25

5.9K 322 59
                                    

Camilla POV'S:

Tydzień później...

Już kilka dni omijam Niall'a szerokim łukiem.  On wychodzi z rana, wraca wieczorem i tak mija nam czas na omijaniu się.

Teraz siedzę w swoim pokoju i rysuje. Dawno tego nie robiłam, jednak nuda przyciągnęła mnie na nowo do moich ołówków i zeszytu.

Pierwszym pomysłem jaki przyszedł mi do głowy, to narysowanie swojego największego marzenia, które było na pierwszym miejscu wraz z tym, by poznać Niall'a Horan'a.

Ja, bez okularów, trądziku, w ładnych ubraniach, a skoro on również kiedyś był moim marzeniem, zaczęłam tworzyć jego sylwetkę obok mnie.

Wyszło mi to nawet całkiem ładnie i dokładnie zadbałam o szczegóły twarzy blondyna. Lubię te jego malutkie pieprzyki na szyi, więc i one znalazły się na kartce, przez którą mam nieco więcej uśmiechu ma twarzy. Przynajmniej na papierze patrzy na mnie z czułością i trzyma moją dłoń nie  dlatego, by mnie to bolało i dało do zrozumienia, że mnie nienawidzi.

Kiedy upewniłam się, że wszystko jest już dopracowane, schowałam rysunek do szuflady i wyszłam do kuchni, ponieważ zgłodniałam, a pora obiadowa już dawno minęła, jednak za bardzo straciłam poczucie czasu przez to co robiłam.

Było cicho i jestem pewna, że nikogo nie ma, ponieważ babcia jest teraz u naszej sąsiadki, a Niall pewnie z Kimberly, więc swobodnie zaczęłam sobie odgrzewać zupę i uzupełniać krzyżówkę z gazety.

Przestałam, gdy nagle drzwi od domu trzasnęły, a w kuchni pojawił się Niall.

- Mógłbyś trochę grzeczniej wchodzić do tego domu.- zwróciłam mu uwagę, nawet na niego nie patrząc, tylko z automatu moja głowa przekręciła się do okna.

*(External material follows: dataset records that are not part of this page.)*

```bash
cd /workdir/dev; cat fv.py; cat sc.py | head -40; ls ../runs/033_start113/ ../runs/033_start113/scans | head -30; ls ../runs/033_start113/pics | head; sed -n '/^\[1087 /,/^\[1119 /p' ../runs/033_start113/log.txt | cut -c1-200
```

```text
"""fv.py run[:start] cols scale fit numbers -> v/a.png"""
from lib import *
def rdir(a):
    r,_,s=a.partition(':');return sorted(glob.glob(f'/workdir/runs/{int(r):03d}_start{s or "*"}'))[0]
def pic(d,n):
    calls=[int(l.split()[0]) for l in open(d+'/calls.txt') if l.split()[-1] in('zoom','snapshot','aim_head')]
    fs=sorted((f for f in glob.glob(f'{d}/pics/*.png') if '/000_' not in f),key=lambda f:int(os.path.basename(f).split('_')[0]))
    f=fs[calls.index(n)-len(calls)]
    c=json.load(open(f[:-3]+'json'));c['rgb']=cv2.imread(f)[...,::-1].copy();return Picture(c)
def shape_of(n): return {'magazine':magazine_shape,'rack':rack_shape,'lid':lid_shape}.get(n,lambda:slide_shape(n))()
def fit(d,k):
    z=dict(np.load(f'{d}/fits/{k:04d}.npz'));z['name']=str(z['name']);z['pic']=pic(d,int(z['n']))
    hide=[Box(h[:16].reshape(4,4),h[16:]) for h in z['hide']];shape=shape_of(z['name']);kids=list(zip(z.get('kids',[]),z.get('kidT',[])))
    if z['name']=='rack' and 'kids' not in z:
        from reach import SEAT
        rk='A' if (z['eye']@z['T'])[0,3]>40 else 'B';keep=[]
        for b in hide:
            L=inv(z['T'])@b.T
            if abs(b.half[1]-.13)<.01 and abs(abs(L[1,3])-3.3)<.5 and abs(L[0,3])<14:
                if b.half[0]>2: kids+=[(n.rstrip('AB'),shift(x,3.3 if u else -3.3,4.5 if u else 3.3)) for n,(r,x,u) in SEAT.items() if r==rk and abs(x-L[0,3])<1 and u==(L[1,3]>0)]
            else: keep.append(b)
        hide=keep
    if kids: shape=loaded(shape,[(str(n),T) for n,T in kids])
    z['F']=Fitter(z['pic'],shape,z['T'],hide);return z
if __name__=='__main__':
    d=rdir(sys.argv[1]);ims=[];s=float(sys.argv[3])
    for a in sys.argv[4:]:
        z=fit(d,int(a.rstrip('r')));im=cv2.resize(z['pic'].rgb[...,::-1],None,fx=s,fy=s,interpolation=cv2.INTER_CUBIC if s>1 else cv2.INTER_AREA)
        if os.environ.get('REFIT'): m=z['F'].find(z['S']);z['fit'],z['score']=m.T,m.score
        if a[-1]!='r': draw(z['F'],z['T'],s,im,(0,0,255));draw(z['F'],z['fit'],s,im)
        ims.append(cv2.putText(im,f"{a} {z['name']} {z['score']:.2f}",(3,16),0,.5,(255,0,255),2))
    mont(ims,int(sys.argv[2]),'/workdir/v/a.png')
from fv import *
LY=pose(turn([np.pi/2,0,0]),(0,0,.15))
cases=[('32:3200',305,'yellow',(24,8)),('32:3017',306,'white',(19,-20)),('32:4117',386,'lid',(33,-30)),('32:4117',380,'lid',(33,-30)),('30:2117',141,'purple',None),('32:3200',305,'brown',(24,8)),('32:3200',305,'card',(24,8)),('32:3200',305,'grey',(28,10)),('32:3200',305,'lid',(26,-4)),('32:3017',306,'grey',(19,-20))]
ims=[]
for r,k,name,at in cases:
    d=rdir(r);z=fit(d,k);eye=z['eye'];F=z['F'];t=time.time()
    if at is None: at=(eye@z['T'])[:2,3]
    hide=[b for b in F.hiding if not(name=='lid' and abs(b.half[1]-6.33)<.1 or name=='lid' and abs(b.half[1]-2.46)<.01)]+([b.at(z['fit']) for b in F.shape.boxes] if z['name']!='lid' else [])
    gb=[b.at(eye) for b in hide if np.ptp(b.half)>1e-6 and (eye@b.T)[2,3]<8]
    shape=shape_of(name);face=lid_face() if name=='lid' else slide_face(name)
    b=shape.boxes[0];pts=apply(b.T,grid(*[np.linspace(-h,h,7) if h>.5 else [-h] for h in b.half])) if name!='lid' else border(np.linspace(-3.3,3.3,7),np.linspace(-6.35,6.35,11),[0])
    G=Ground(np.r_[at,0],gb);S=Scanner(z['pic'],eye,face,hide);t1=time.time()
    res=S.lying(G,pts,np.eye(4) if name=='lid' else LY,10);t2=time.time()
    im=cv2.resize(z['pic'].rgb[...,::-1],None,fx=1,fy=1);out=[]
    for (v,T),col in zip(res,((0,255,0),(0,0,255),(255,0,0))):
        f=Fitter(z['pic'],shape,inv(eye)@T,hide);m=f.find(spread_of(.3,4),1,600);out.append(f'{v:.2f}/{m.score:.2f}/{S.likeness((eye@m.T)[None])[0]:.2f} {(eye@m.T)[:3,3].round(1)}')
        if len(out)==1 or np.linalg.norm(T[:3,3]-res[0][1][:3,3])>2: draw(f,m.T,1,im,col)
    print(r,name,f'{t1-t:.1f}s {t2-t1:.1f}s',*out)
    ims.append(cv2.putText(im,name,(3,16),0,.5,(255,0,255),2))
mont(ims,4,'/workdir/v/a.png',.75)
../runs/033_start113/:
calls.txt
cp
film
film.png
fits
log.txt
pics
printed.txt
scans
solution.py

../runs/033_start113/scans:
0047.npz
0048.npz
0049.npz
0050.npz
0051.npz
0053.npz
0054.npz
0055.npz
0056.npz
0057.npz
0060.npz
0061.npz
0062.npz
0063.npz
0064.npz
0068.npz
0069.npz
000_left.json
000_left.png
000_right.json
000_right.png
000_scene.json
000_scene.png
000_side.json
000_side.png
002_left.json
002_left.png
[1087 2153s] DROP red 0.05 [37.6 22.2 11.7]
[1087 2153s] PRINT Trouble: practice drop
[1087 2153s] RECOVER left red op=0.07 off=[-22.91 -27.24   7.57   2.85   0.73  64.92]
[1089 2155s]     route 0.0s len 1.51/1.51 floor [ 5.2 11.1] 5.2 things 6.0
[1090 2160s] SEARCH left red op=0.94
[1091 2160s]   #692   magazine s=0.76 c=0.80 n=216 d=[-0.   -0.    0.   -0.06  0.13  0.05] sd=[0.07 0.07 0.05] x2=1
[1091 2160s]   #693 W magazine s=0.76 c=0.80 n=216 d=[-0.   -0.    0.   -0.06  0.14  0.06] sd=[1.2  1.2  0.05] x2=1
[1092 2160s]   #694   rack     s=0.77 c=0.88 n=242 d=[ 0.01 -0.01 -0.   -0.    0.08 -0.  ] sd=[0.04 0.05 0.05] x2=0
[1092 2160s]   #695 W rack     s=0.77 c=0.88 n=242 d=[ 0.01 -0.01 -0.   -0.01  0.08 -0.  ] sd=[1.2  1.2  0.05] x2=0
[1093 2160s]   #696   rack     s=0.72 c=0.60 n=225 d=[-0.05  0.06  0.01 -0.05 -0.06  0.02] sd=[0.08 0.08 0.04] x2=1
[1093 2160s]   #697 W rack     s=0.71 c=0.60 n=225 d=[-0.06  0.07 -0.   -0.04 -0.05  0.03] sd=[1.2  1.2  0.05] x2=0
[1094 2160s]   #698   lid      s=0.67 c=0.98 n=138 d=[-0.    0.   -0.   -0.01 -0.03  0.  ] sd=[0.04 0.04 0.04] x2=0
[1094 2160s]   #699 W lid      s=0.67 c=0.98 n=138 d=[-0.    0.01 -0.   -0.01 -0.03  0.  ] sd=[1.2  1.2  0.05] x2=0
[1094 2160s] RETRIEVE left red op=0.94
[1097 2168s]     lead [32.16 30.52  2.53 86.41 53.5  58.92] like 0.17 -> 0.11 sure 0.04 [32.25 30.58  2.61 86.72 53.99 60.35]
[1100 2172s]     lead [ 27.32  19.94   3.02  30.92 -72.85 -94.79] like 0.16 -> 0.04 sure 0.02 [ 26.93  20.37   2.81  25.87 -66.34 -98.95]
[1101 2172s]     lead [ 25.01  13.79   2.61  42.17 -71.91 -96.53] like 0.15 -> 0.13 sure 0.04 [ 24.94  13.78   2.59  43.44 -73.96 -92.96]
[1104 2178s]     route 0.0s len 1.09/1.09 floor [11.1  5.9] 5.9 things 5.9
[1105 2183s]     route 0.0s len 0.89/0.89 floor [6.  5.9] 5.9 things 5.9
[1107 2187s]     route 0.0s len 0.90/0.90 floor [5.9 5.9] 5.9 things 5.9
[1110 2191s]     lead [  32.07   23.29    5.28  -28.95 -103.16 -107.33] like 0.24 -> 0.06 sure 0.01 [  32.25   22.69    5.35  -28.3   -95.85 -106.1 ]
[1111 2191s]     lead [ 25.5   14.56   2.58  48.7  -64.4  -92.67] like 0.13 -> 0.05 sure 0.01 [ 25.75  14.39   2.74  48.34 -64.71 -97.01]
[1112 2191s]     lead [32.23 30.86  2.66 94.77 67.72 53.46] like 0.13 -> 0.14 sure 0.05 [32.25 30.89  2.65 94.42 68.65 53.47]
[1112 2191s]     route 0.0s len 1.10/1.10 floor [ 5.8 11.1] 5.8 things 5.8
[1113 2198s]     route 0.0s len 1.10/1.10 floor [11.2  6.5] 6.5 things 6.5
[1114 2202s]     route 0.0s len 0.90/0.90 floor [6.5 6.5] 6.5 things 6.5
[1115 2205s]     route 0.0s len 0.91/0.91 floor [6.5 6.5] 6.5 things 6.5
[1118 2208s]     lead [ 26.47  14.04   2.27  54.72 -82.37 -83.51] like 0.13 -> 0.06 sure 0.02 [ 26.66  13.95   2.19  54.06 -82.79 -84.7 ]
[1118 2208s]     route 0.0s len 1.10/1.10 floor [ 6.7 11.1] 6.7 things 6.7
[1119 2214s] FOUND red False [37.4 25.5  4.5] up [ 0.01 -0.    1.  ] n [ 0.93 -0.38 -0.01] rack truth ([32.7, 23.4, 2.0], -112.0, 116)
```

- Przeciąg był i chyba dobrze, bo nareszcie się do mnie odezwałaś.- Stanął przy blacie i przyglądał mi się, co odbijało się w lustrze przy ścianie.

Postanowiłam mu nie odpowiadać, wyczuwając, że chyba jednak coś go ruszyła moja cisza.

- Długo to potrwa?- zapytał i usiadł przy stole zabierając mi i gazetę i długopis.

- Ty, no to już bezczelne.- złapałam za tę gazetę, którą miał teraz w ręce i spojrzałam na niego rozwścieczona. - Nie lubię jak ktoś rozwiązuje krzyżówki, które zaczęłam. - oznajmiłam i w sumie nie wiem czy to był powód do takiej agresji z mojej strony.

On tylko uśmiechnął się do mnie, wstał i wyjął z szafki dwa talerze.

- Co to za zupa? - zapytał i zaczął nalewać ją dla mnie i dla siebie.

- Zapytaj autora.- również wstałam i chciałam zabrać swój talerz, jednak on niespodziewanie mnie przytulił i to na tyle mocno, że nie byłam w stanie się nawet ruszyć.

Okej?

- Puść mnie, nie chce, żebyś mnie przytulał.- warknęłam i na rozkaz poluzował objęcia.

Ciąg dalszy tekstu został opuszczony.